While serving as minister, Anand has a steamy affair with another legislator, Aruna whose character is said to have been based on the three-time Congress MP Lakshmi Kantamma. Described as "the most convincing of the characters" and "Anand's only weakness besides his addiction to Congress politics", the two eventually break up. In the meanwhile power in Delhi shifts from Nehru to Indira Gandhi and Anand becomes her unwavering loyalist. Under her, Chaudhury resigns and Anand becomes the first high command "nominated Chief Minister" of Afrozabad. When he tries however to pilot a bill on land reforms through the legislature, the inability to do so being the original cause for Chaudhury's replacement, he encounters a strong landlord lobby and is moved out of the state by Indira Gandhi to undertake party work.

The novel then breezes through an epilogue that covers the political ascendancy of Indira Gandhi in the 1970s, the Emergency, the Janata interregnum, Indira's second coming and assassination, the rise and death of Sanjay Gandhi and the premiership of Rajiv Gandhi. As Anand opts to retire from politics, he is however called upon to become the Prime Minister and the novel ends.

== Reception ==
The Insider was Rao's first novel and had been in the making for 20 years before it was published in 1998 by Penguin India. The book largely received negative reviews from both reviewers and politicians. Reviewing Indian roman à clefs in 2010, Nilanjana Roy noted that "This 1998 novel by a former Indian PM is now justly forgotten [...] At 767 pages, [The Insider] suffered from the defects of a great deal of Indian political writing—the gossip wasn’t good enough to justify the prolixity". Similarly, Sunanda Ray of The Telegraph noted that "though grateful for the gift, I did not find the book gripping reading.
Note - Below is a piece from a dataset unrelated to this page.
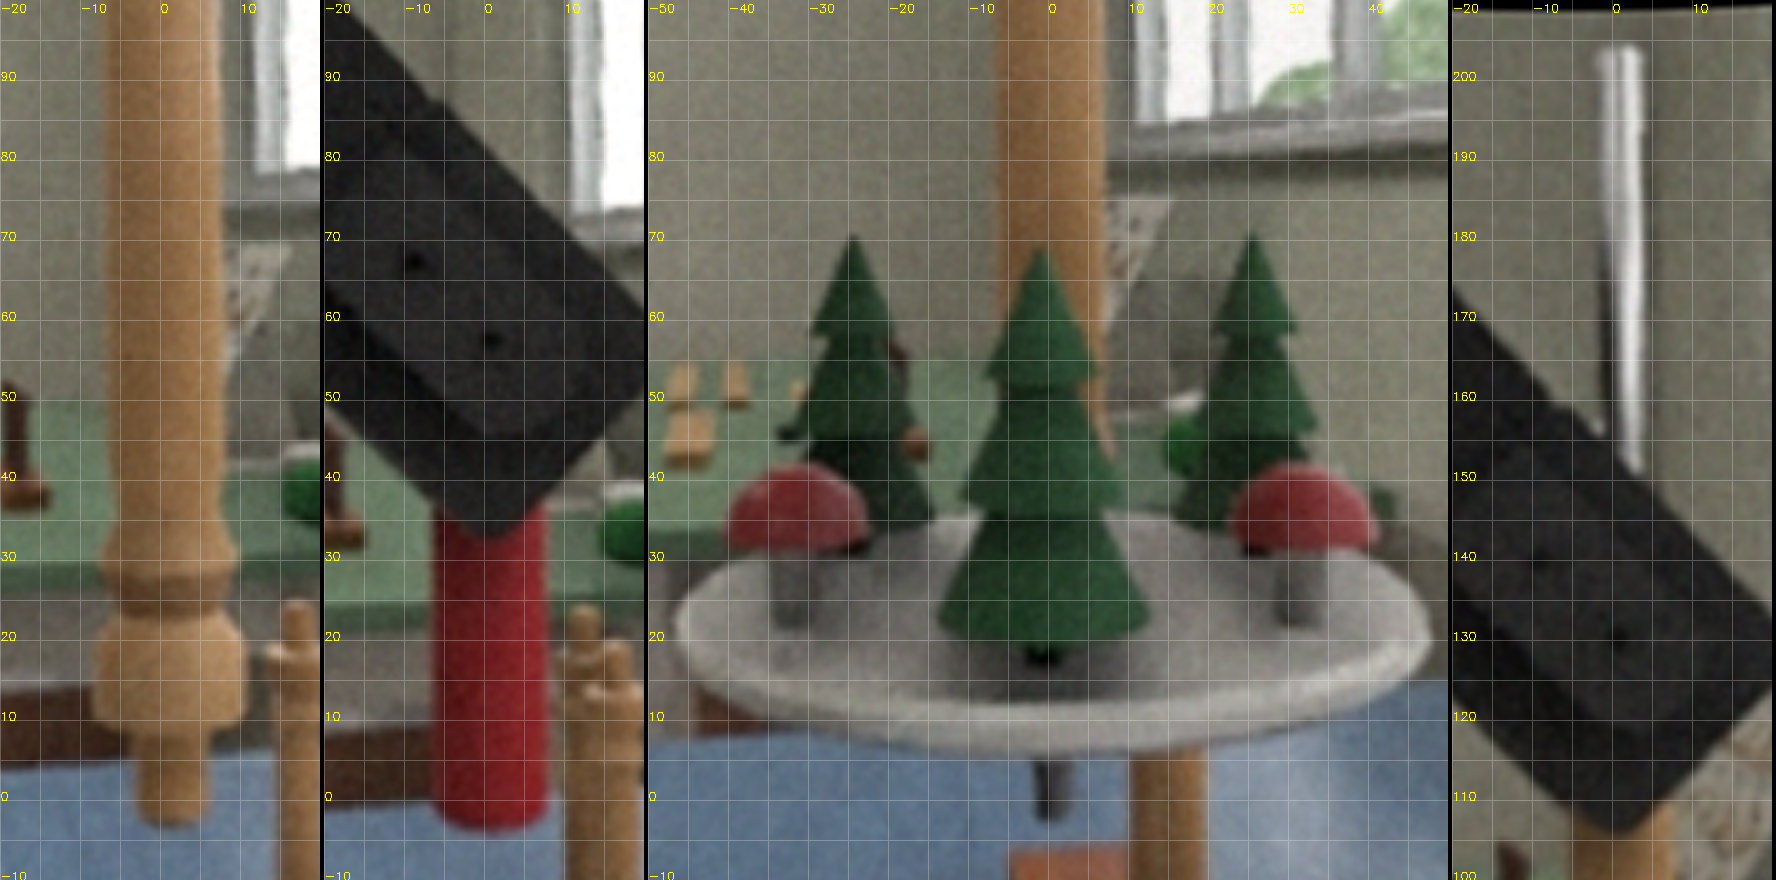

Therefore, I have no idea whether Anand, the central figure, matches Narasimha Rao in every detail". A revised and expanded edition of the book that was published by Penguin in 2000 was reviewed by The Hindu as "a book making heavy demands on the doggedness of a reader for withstanding an 833-page infliction from a former Prime Minister". On political grounds members of the Congress Party including Najma Heptullah were critical of Rao's novel while many BJP supporters dismissed it as a piece of sleazy writing.
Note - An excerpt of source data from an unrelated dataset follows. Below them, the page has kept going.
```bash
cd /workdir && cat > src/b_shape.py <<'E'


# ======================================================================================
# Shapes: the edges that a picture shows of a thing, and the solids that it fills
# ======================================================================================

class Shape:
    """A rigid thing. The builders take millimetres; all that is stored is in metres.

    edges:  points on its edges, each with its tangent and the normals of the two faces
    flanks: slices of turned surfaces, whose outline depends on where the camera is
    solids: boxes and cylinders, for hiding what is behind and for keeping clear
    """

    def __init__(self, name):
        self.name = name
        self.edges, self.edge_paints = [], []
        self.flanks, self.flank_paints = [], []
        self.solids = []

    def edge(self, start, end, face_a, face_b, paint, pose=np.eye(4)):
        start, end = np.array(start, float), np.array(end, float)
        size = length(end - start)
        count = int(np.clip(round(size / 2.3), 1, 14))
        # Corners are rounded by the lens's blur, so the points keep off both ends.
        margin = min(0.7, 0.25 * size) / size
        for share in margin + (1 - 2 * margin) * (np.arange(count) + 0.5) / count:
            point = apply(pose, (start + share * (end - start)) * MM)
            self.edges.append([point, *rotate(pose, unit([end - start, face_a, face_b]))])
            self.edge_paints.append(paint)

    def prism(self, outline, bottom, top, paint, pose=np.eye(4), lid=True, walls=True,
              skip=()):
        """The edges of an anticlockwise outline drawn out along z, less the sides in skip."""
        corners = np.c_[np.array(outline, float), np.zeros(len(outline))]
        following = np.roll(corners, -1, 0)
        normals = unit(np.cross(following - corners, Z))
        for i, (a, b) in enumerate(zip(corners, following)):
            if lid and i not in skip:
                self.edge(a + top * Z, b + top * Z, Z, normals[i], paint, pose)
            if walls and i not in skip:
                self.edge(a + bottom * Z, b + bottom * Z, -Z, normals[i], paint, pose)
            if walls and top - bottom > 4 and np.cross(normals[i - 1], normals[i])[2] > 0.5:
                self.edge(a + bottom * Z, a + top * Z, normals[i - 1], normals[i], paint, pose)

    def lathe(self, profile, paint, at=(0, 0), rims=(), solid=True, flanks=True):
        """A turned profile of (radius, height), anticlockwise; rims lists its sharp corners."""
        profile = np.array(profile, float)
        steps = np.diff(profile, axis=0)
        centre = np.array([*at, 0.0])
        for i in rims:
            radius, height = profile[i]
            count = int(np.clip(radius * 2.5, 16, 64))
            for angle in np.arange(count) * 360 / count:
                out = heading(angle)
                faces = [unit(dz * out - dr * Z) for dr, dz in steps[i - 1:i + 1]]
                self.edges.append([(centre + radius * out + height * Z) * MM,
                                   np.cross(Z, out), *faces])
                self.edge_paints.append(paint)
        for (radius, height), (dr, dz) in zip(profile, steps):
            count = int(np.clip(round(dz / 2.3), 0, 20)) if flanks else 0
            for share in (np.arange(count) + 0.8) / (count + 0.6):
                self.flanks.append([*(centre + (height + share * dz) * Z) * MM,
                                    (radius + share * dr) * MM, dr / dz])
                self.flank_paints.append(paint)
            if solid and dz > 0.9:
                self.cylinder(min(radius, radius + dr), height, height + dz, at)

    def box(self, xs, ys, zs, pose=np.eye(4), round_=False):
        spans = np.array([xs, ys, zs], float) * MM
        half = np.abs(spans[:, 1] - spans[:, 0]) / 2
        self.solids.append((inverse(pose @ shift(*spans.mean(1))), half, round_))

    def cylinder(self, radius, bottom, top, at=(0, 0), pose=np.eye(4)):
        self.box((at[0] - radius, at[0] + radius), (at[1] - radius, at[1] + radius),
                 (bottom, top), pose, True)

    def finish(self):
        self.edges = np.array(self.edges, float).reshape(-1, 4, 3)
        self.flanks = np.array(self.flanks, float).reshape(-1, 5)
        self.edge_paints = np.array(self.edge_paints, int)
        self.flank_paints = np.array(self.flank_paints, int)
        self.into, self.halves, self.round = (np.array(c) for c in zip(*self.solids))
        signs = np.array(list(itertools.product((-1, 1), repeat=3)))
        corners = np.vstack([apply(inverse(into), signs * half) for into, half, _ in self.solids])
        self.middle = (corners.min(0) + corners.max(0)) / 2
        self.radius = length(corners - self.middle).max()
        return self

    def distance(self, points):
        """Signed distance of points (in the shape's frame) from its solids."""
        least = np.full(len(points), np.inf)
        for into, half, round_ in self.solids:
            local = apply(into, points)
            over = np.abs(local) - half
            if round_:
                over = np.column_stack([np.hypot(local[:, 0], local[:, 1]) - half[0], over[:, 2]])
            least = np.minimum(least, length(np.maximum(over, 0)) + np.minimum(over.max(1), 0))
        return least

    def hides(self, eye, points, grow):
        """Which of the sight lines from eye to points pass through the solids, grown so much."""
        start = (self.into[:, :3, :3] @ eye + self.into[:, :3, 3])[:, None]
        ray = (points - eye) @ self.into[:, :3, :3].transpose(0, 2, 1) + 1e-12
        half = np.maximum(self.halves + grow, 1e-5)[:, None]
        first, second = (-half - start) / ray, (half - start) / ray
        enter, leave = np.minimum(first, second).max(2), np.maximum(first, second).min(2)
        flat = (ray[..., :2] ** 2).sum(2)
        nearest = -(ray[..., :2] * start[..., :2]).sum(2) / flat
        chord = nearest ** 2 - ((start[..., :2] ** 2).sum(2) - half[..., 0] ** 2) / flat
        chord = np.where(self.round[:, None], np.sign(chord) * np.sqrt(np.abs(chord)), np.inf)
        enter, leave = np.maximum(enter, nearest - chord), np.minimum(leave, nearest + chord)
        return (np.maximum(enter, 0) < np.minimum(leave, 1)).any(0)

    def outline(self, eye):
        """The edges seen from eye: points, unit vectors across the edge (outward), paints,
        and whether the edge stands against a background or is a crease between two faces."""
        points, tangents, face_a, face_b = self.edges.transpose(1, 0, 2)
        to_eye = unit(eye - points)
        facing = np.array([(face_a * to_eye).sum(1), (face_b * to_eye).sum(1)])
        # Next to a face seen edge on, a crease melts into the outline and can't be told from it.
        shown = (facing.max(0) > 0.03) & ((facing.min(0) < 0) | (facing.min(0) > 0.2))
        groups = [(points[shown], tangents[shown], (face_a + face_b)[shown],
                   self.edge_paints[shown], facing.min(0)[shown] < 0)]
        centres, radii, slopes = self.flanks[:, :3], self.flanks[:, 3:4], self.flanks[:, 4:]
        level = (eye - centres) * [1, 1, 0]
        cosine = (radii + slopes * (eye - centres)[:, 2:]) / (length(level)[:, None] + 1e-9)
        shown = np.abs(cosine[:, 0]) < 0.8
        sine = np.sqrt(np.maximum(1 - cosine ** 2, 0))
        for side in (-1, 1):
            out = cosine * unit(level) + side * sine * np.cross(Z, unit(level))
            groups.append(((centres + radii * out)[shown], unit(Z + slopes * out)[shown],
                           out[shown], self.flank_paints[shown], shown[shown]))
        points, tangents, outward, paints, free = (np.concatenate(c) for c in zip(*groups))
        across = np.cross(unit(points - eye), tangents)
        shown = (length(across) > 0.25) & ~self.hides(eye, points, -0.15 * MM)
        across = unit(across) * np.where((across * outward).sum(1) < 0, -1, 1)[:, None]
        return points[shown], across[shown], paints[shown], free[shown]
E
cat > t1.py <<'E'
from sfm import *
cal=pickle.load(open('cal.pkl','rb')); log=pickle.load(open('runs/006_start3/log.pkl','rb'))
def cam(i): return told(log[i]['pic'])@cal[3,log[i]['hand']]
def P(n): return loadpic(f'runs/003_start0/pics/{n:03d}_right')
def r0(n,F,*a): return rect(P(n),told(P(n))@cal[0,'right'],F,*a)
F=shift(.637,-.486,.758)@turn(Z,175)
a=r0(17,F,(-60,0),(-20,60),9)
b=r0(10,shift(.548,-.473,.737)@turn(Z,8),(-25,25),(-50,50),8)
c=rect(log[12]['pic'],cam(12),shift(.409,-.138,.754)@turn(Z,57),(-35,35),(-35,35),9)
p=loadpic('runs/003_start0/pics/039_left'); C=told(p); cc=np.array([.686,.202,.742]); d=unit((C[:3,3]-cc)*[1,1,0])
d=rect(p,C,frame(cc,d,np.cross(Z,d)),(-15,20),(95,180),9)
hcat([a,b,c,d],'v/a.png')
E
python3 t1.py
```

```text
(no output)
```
The novel was reviewed favourably by Vir Sanghvi and welcomed by Mulk Raj Anand as an attempt at recording contemporary history by the players themselves.

== Sequel ==
Plans for writing a sequel to The Insider were announced by Rao after the book hit the markets and was to have covered his term as prime minister. In 2003 it was announced that the sequel was at a crucial point of evolution and that it would be published soon. In his last years as he fought several cases on charges of corruption it was reported that periodic receipts of royalty from the book helped Rao pay his lawyers. The sequel was however never published although Ayodhya 6 December 1992, Rao's book on the demolition of the Babri Masjid came out posthumously.